The Court of Supervision alleged that Transfer absorbed MSF costs, thereby artificially reducing its profit margin and its tax liability. The recommendations of the Parliamentary Commission demand a clear, contractual and accounting separation of the common costs between MSF and Transfer. The third argument concerned good practice in procurement. Non-legally binding guidelines from ABOS/AGCD articulated in 1988-9 stated that procurement had to be informed by offers from at least three EU suppliers.
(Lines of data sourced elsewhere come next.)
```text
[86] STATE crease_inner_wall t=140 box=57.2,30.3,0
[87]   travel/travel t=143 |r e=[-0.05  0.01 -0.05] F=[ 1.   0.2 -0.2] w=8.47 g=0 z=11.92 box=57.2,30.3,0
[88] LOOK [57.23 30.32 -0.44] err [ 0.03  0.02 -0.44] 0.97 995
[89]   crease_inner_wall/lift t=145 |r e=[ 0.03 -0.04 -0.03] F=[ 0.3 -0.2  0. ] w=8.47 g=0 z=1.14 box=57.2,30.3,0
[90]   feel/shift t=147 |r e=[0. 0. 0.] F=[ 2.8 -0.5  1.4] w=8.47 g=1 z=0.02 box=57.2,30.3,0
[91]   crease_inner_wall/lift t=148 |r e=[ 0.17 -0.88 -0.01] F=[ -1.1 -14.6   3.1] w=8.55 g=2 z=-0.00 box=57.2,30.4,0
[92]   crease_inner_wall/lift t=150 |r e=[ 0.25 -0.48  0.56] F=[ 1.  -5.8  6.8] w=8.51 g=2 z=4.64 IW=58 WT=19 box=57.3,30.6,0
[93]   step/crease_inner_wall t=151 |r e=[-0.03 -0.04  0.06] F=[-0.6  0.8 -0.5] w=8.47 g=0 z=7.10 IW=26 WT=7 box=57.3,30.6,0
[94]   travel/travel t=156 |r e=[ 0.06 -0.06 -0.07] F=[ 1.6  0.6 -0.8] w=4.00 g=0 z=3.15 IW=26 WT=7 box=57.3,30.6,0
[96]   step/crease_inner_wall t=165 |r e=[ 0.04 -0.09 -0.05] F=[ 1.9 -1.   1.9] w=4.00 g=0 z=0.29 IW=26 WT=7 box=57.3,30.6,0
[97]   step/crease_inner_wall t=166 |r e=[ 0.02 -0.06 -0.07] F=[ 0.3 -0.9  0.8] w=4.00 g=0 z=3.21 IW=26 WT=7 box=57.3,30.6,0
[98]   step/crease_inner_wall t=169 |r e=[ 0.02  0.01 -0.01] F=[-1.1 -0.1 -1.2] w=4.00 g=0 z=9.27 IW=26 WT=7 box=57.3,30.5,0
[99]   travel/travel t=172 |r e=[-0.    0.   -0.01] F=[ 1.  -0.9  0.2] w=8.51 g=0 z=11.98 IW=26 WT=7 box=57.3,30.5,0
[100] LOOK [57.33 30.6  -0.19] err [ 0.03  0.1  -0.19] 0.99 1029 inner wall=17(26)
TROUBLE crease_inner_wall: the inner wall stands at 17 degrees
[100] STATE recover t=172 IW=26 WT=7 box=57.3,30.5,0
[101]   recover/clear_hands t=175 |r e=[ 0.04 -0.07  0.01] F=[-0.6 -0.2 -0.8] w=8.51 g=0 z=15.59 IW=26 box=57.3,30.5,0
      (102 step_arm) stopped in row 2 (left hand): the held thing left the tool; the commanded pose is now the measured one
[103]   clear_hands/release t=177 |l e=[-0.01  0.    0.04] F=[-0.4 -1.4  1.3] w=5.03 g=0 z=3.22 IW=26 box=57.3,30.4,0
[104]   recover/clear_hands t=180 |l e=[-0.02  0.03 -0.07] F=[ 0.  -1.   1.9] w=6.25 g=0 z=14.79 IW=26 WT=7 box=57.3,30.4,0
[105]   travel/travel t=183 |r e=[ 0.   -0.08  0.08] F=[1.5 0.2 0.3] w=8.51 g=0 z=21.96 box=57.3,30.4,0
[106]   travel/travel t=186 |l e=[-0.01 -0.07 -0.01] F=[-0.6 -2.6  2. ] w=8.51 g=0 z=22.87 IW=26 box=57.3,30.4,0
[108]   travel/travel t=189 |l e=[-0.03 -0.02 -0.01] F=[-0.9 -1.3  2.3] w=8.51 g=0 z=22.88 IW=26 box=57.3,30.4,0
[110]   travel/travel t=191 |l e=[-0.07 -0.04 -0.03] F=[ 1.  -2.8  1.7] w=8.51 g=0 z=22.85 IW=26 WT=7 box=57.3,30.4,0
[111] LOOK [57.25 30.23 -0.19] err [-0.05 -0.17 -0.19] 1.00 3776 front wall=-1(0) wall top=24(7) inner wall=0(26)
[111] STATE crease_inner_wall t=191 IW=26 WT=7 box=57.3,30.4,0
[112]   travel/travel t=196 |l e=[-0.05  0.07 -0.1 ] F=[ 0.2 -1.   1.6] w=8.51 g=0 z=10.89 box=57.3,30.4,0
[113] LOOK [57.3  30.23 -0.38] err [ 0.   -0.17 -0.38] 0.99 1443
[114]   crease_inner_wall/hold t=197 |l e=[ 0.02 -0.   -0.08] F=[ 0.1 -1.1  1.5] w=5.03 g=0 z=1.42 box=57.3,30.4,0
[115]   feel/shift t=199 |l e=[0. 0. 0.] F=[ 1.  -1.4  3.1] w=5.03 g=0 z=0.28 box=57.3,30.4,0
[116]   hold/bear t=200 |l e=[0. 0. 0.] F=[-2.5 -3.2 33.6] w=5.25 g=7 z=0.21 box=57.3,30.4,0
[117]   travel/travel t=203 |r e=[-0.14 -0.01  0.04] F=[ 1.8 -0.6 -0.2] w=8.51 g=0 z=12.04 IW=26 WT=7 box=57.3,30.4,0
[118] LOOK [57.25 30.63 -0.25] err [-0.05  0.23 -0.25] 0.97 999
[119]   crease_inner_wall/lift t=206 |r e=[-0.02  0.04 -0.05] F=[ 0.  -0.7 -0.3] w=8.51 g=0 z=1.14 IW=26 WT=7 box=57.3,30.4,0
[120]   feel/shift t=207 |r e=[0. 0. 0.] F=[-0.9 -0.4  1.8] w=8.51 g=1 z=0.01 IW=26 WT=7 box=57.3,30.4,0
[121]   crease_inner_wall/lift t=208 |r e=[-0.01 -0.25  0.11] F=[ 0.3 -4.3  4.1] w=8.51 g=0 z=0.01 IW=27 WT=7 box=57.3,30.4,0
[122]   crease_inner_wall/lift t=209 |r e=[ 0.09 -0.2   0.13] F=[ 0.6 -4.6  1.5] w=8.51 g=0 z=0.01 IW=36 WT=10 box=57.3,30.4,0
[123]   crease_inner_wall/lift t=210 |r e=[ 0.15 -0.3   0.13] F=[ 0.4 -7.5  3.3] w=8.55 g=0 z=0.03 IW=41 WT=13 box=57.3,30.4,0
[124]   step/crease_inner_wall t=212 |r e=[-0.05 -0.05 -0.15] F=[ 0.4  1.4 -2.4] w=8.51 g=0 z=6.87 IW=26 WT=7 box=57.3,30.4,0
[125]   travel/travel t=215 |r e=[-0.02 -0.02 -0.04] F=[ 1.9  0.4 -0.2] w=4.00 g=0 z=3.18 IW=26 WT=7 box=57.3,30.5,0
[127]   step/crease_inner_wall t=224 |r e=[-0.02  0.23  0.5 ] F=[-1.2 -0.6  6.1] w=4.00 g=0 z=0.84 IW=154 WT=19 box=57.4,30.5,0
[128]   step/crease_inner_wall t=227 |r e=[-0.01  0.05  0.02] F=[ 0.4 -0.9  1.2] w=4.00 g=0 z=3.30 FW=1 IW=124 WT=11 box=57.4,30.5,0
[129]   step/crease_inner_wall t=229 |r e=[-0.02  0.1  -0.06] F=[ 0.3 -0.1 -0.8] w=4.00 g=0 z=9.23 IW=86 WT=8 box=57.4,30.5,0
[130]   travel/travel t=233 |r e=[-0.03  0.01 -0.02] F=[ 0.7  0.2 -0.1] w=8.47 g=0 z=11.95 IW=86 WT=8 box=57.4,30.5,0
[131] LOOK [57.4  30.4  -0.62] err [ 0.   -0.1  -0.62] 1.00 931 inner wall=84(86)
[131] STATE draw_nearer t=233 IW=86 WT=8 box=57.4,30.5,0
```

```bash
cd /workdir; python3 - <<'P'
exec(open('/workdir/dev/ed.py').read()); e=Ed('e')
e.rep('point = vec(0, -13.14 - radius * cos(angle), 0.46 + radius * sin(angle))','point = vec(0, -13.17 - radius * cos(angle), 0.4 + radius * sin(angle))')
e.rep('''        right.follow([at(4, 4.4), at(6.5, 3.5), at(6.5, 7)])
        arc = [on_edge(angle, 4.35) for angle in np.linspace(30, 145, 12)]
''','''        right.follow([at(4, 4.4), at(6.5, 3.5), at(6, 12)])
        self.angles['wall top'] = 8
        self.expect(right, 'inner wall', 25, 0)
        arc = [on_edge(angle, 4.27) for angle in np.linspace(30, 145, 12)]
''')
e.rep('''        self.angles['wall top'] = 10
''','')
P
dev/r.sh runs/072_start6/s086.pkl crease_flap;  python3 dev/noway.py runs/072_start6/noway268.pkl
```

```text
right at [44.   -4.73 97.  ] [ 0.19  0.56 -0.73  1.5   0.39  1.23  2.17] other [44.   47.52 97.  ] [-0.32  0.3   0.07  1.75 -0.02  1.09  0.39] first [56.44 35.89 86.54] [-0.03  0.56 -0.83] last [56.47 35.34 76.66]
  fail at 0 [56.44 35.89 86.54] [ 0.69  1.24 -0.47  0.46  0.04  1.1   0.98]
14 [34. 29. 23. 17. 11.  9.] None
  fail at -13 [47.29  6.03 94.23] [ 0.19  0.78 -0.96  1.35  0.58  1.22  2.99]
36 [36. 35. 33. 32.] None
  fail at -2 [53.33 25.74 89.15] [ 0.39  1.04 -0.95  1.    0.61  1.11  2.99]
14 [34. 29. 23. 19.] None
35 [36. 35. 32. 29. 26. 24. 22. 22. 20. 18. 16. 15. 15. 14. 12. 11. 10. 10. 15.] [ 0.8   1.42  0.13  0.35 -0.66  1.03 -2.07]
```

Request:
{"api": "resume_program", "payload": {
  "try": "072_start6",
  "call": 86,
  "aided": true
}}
MSF and other NGOs were unable to provide sufficient documentation to that effect. MSF argued that the market for emergency goods is subject to cartel formation, and that at a time of crisis prices tend to rise rapidly. Therefore it felt the need to rely on Transfer’s professionally constituted ‘stocks-on-standby’. The Court of Auditors granted that three different offers may not always be possible (eg. for patented medicines), and that delivery time is as much a consideration in emergencies as price/quality. Yet it held that the guideline to consider three suppliers then had to be followed at the time of constituting the stock. In that regard it was remarked how few emergency stocks were procured in the country affected by an emergency or its region. The mainly Belgian procurement leads to very high transportation costs: for the Kurdish emergency operation in 1991, for example, 60% of the expense incurred was for transport (p. 155-156).

The fourth argument concerned accountability. Whereas government funds were given to MSF, they effectively went to Transfer. The auditors could thus not always find adequate documentation with MSF, which might effectively exist with Transfer. As a result, MSF either has to incorporate Transfer within its normal structure, which would have significant overall organisational costs, or effect a clearer dissociation and open it up to other NGOs.

From a legal point of view, the situation is problematic in that the 1988-9 guidelines were not legally binding. The specific legal regulation of emergency aid did not take place in Belgium until 1995. Until then, the aid department and NGOs were effectively operating in a legal vacuum. A framework law needs to be developed, indicating the criteria for geographical choice, sectoral priority and thematic emphasis, to provide Belgian aid with a legal basis. As a consequence, the audit and resulting controversies are unlikely to lead to legal actions. On the contrary, the result will be more regulation. It remains to be seen whether this will also be simpler and better regulation. 

[1] Chambre des Représentants de Belgique: Suivi des problèmes de l’Administration Générale de la Coopération au Développement. Rapport fait au nom de la Commission Spéciale. 1123/1 – 96/97, Brussels, (July 1997).